That Long and Twisty Road
Version 1.0, © 2007 by Dale Cotton, all rights reserved

30-05
One of the recurring issues that young photographers discuss is triteness. You take a picture of a sunrise over water scene that totally grabs you. Your significant other loves it, your friends and acquaintances make positive noises when you show it to them. Then you think about sharing it with other photographers. Downer. You know an inevitable response is going to be: "nice – but I've seen it before."
This is a problem that actually disappears over time. The more time and effort we invest in art and in life, the more we get caught up in pursuing a line of expression that just happens to be one that no one else has pursued. We become fixated on certain subject matter, certain values, certain interpretative stances. Eventually, it's not just a sunrise over water scene but a [your name here] sunrise over water scene.
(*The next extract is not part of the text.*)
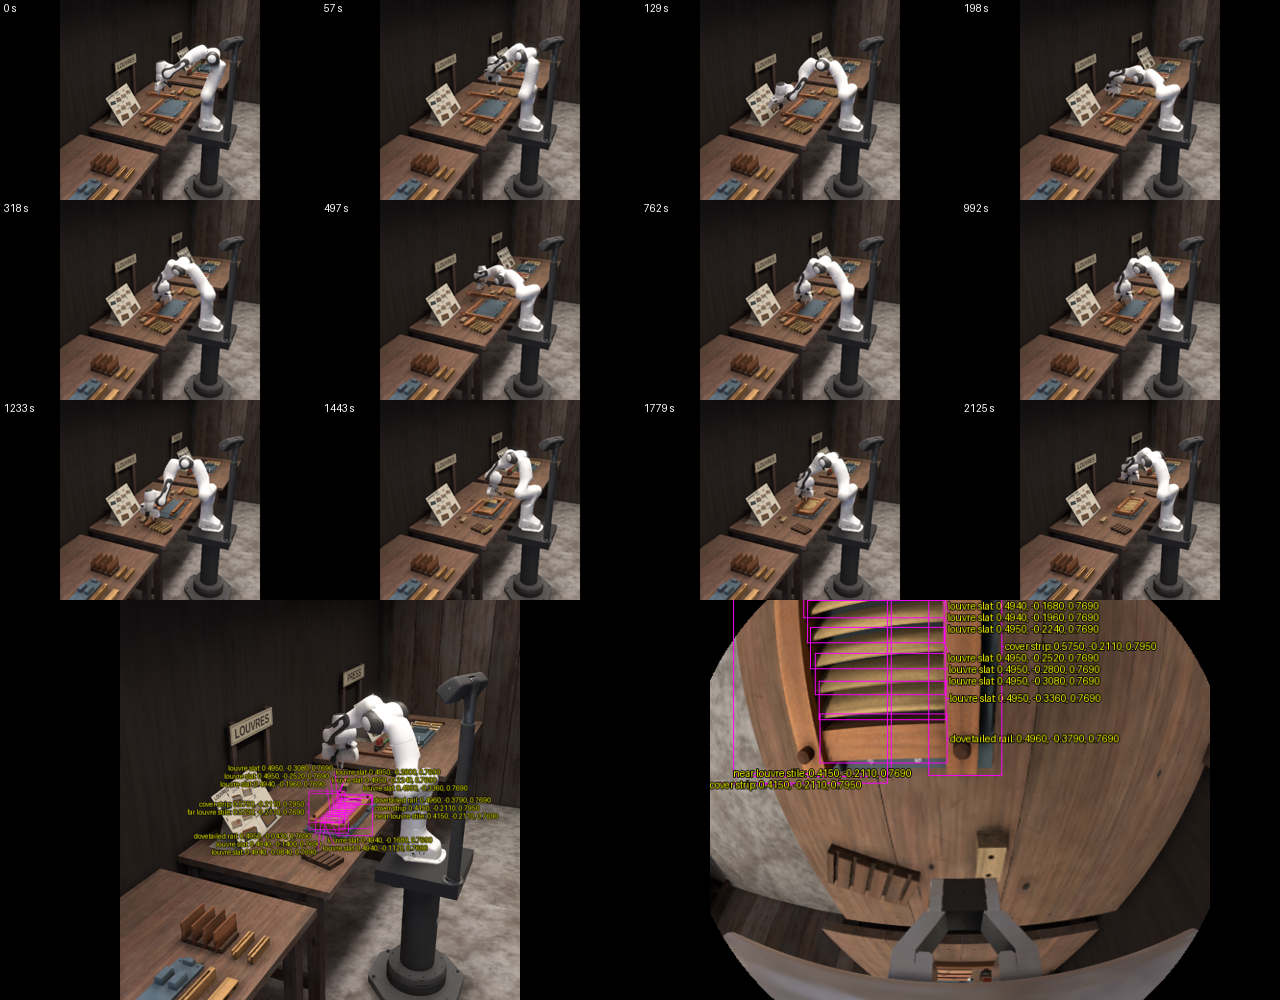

Or you don't do sunrises over water any more because you're on to other things.

117-14
We can look at the camera as a recording tool that has no other function than to document the wonders of nature, just as seen. But where to stand? What height to shoot from? What focal length to use? What aspect ratio? What crop/composition? Then we get the picture back home and open it in our converter or editor: What white balance to use? What contrast curve to employ? Etc. Etc. At first we may make our decisions based on trying to duplicate the original scene ... as best we can recall it. But when we do that we get frustrated because all too often the results are technically correct but lacking the emotional impact of the original gestalt. So we start tinkering with Photoshop's capabilities or the darkroom's, looking for the nuances and intensity that simple documentation misses out on. And so it goes.
The good news is that you don't have to do anything but trust the process. Don't worry if your pictures seem like ones you've seen before. Just groove on what's happening today. The bad news is that the process has a dark side.

191-26
I showed a set of 13x19" prints of my latest fall landscape scenes (including the picture above) to a few people who are not in any way involved with the arts. It was painful to watch them leaf through the prints. It's not that the images were particularly inaccessible – the subject matter is the usual trees, fall colour, water, etc. But all they could see was the immediate grab aspects of each print – was this the kind of picture you would see on a calendar or a picture postcard or a TV commercial or wasn't it? All the effort I expended to convey the spirit of place, to invoke a certain mood, and to get the fine detail just so was wasted effort. The farther you go on the path of the artist, the more you leave behind those who are not traveling that path. And this is true even if you never venture into abstraction, surrealism, expressionism, etc.
This process is not in any way confined to the visual arts. Let's suppose your passion is cooking. You go off to Europe and study in France and Italy, come home and get hired by an expensive gourmet restaurant. Then you have family over for supper, so you decide against something esoteric like escargots in beurre noire and pheasant tortiere romanov with chives and herbes fines and instead opt to make something accessible like a classic beef Stroganoff. One relative turns up his nose and asks if you happen to have any hot dogs. Another digs right in but decides it's a little bland and asks for some Worchester or ketchup (but only if you have Heinz). A third has pretensions in this area and wants to know why you used tarragon instead of the customary oregano, when you didn't use any tarragon and oregano isn't in fact customary.

06-L0331
So if your goal is to communicate, to reach out to family, friends, and neighbours, the question "has this been done before?" is actually the reverse of what you want to ask. Instead, you should be asking "Is this close enough to something that everyone's seen before and are therefore comfortable with, or have I gone off the deep end with this one?" The safe course is to learn to cook hamburgers and hot dogs ... and not get too deeply into the subtleties of cooking them just so.
If that doesn't feel like an option, you may sigh, cross off all hope of reaching the uninitiated, then look to your fellow artists for understanding and approbation. Think of a group of working chefs who get together from time to time for a home-cooked meal. They'll all get together in someone's kitchen. One will make the salad, another the vegetables, another the meat dish, another the desert. When they sit down to eat, the conversation will inevitably go something like this:

06-2054
Cook A: "Roast baby potatoes in the skin with parsley and shallots ... nice ... hmmm ... rosemary, eh? That's interesting. I think I would have used tarragon and basil instead..."
Cook B: "Tarragon? With parsley? But of course you're pulling our legs."
Cook C: "I agree. The rosemary is fine. But I would never have let it cook in the butter to get all soggy. I'd have added the butter just before the end."
Then Cook D slams down his fork, bolts up toppling his chair, throws his napkin in the general direction of the table, and roars: "Soggy?!" My potatoes. SOGGY?"